Jeden Nachmittag bildeten sie kleine Gruppen

Sehr oft musste ich zwischen diesen durchgehen. Jedes mal fühlte ich mich beobachtet. An sonnigen Tagen standen alte und junge Männer sogar in vier Gruppen eng im Kreis. Auf den Hemden und Sakkos ließ das, durch das Laub der Bäume scheinende Licht der Sonne, wunderbare Mosaike entstehen. Sie standen und richteten ihren Blick konzentriert nach unten. Die Platanen bedeckten die Gruppen mehr und mehr mit grünem Licht. Keinem fiel auf, dass plötzlich eine neugierige blonde Frau unten ihnen stand, die versuchte das Geheimnis zu lüften.

Weil ich mehr sehen wollte, stand ich zwischen den Mädchen auf der Bank. Sie haben mir unaufgefordert Platz gemacht, trotzdem hat mich keine von ihnen wirklich wahrgenommen. Niemand hat etwas gesprochen – wozu auch. Während wir ruhig standen, stieg plötzlich stickiger roter Staub auf. Es war schön dem Wirbel zuzuschauen. Schwarze Augen, scheinbar ohne Pupillen waren in ständiger Bewegung, wie ferngesteuert. Zehn Minuten dauerte es, bis sie einzeln oder zu zweit den Platz verlassen haben.

Ich stieg ins Auto. Die Straße konnte man gerade noch sehen aber die Wohnblocks verbargen sich hinter diesigem hellem Dunst. Die Wolke stand direkt vor uns.

„Siehst du etwas?“

„Wovon redest du. Was meinst du?“

„Was ist da hinten, da draußen?“

„Ich kann nichts sehen. Es ist sehr hell.“

„Es ist sicher das Meer, das weiß ich – ich höre es rauschen. Ich muss unbedingt zum Meer, einmal im Jahr muss das sein. Mich verschlingt diese Helligkeit.“

„Ich sehe kein Meer, ich sehe gar nichts – es ist mir auch egal.“

Ich springe aus dem Auto. Dieses Rauschen – rundum ist es hell, sehr hell. Ich rieche das Meer und meine Haut fühlt sich samtig an. Ich laufe in dem diesigen Licht den Strand entlang, zwischen liegenden und sitzenden Menschen, die ins Nichts schauen. Würde ich dem Licht ganz folgen, würde ich sicher ins Wasser laufen. Es muss ganz nahe sein. Dieses grelle Licht wirkt wie eine warme Wand, die mich davon abhält, durchzulaufen. Niemand überschreitet diese Grenze und taucht in das helle Licht ein. Es ist warm und das Licht ist grell.

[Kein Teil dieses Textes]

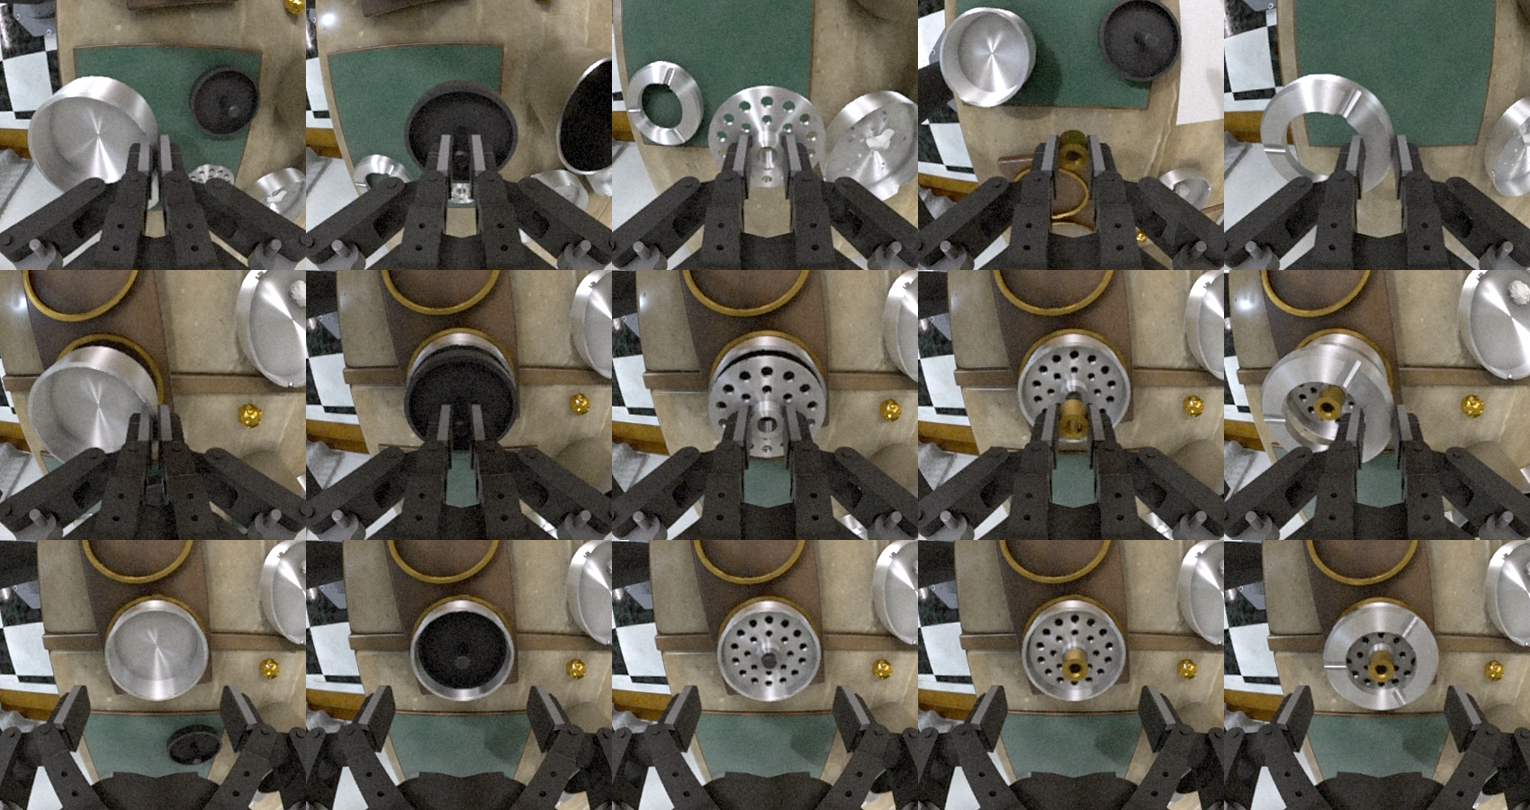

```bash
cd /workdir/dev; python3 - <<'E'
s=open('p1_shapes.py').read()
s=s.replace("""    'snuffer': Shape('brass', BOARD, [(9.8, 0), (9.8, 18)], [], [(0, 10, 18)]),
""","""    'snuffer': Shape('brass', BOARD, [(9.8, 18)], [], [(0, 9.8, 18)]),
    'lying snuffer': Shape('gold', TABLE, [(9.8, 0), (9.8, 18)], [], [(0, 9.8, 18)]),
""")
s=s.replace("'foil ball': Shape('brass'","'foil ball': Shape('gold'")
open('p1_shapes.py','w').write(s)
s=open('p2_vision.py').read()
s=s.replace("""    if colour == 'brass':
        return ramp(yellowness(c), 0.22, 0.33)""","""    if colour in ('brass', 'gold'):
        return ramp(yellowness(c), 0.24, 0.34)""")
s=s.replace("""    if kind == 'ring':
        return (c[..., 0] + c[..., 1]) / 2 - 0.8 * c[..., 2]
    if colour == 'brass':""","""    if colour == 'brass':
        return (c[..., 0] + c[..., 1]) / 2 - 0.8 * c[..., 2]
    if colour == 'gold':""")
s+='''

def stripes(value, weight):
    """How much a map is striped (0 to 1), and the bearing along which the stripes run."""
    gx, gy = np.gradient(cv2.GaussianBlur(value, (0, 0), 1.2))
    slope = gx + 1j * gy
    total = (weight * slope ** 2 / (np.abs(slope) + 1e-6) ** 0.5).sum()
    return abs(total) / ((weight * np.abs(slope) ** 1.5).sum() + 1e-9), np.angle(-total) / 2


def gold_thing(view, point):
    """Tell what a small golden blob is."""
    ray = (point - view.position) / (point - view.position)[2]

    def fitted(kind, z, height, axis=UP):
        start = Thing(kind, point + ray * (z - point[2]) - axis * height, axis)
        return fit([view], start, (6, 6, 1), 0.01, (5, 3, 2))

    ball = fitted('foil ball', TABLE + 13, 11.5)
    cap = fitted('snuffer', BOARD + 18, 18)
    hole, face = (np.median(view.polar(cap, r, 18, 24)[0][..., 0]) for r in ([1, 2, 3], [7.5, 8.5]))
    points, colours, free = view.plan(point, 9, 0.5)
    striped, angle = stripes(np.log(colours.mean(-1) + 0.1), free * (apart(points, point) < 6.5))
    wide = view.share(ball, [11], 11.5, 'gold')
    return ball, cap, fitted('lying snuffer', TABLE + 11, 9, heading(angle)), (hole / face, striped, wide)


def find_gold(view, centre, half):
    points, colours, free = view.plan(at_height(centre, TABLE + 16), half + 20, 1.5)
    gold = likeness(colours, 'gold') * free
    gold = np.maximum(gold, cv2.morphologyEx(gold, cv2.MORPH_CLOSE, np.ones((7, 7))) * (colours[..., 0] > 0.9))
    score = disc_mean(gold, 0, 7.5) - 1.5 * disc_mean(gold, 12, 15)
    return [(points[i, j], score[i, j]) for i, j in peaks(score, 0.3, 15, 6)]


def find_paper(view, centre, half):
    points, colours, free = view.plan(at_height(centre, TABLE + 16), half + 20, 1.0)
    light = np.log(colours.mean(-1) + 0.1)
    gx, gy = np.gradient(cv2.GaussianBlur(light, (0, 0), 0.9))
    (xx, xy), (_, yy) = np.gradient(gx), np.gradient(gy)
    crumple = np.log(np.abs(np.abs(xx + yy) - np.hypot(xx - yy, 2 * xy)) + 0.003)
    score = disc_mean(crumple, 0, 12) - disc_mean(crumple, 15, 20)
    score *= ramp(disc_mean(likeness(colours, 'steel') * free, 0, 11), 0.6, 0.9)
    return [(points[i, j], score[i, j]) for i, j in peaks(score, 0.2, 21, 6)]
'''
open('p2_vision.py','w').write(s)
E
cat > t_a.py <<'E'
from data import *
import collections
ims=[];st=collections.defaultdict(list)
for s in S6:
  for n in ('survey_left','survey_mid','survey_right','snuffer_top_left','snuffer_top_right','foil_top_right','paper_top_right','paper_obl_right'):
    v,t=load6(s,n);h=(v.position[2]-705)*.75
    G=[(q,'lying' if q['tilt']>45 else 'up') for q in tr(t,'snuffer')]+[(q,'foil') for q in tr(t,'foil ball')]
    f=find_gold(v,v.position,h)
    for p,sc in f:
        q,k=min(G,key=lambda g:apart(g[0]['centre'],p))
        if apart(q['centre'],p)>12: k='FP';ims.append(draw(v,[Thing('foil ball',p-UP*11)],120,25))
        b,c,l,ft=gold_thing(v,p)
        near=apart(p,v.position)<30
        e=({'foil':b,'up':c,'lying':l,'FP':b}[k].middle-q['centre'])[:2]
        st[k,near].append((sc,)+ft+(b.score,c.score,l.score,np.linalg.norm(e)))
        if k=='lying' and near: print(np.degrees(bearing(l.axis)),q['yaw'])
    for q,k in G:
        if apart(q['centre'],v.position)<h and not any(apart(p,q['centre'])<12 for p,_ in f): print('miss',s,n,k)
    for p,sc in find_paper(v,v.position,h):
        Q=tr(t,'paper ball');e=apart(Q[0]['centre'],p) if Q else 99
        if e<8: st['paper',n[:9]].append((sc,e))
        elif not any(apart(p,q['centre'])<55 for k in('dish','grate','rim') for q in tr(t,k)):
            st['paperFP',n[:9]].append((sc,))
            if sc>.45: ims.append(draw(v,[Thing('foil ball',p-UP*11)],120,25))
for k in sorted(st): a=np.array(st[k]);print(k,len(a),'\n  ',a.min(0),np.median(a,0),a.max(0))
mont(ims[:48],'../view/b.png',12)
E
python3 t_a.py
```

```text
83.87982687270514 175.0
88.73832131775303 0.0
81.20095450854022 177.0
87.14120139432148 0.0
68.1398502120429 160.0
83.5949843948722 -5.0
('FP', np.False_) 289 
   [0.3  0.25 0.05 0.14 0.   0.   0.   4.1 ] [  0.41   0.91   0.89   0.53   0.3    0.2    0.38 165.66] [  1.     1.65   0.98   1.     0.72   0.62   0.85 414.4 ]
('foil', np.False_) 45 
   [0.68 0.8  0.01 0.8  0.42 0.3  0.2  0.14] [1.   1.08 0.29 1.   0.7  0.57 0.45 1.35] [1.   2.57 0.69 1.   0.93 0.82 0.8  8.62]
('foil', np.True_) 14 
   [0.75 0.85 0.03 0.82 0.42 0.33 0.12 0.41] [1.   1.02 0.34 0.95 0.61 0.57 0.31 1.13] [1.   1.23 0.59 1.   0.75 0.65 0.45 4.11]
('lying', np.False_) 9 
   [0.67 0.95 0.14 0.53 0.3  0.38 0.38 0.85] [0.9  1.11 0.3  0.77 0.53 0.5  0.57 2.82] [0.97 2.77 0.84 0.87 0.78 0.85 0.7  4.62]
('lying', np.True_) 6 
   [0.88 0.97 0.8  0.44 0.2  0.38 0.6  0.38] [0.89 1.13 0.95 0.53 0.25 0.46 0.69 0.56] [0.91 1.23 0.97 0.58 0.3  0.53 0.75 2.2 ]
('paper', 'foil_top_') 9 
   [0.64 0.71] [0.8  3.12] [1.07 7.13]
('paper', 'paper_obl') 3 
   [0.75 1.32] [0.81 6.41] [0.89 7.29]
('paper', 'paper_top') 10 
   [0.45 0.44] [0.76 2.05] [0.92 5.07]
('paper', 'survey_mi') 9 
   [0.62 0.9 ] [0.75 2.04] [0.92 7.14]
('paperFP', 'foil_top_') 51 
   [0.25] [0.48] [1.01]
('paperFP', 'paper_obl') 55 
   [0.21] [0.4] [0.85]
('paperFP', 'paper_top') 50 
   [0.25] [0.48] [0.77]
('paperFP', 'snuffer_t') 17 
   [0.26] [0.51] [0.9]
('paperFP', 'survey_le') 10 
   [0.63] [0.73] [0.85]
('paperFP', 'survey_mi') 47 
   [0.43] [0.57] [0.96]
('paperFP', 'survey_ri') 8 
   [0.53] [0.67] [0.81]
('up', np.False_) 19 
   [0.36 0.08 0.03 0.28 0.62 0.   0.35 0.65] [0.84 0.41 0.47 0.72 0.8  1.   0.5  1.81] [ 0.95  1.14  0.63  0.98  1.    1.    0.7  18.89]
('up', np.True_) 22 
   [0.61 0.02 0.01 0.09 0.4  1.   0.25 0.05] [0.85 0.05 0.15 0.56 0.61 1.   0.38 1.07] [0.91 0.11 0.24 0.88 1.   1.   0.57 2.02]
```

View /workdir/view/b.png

Wir kommen endlich am „Ende der Welt“ an.

Von dem Ort, wo ich stehe, ist es ungefähr noch einen halben Meter zum Abgrund. „Klick“ – ein Bild von mir in absolut freiem Zustand. Kein Geländer umzäunt das „Ende“ Europas. Europa ist frei!

Ich starre in die Weite, so wie alle anderen im Kollektiv mit mir. Was für eine Einbildung – jeder starrt und schaut doch alleine und für sich selbst.

Ich blicke ins goldene Nichts. Meine Vorstellung: dort draußen muss Amerika sein. Nein, ich glaube dort liegt Cuba.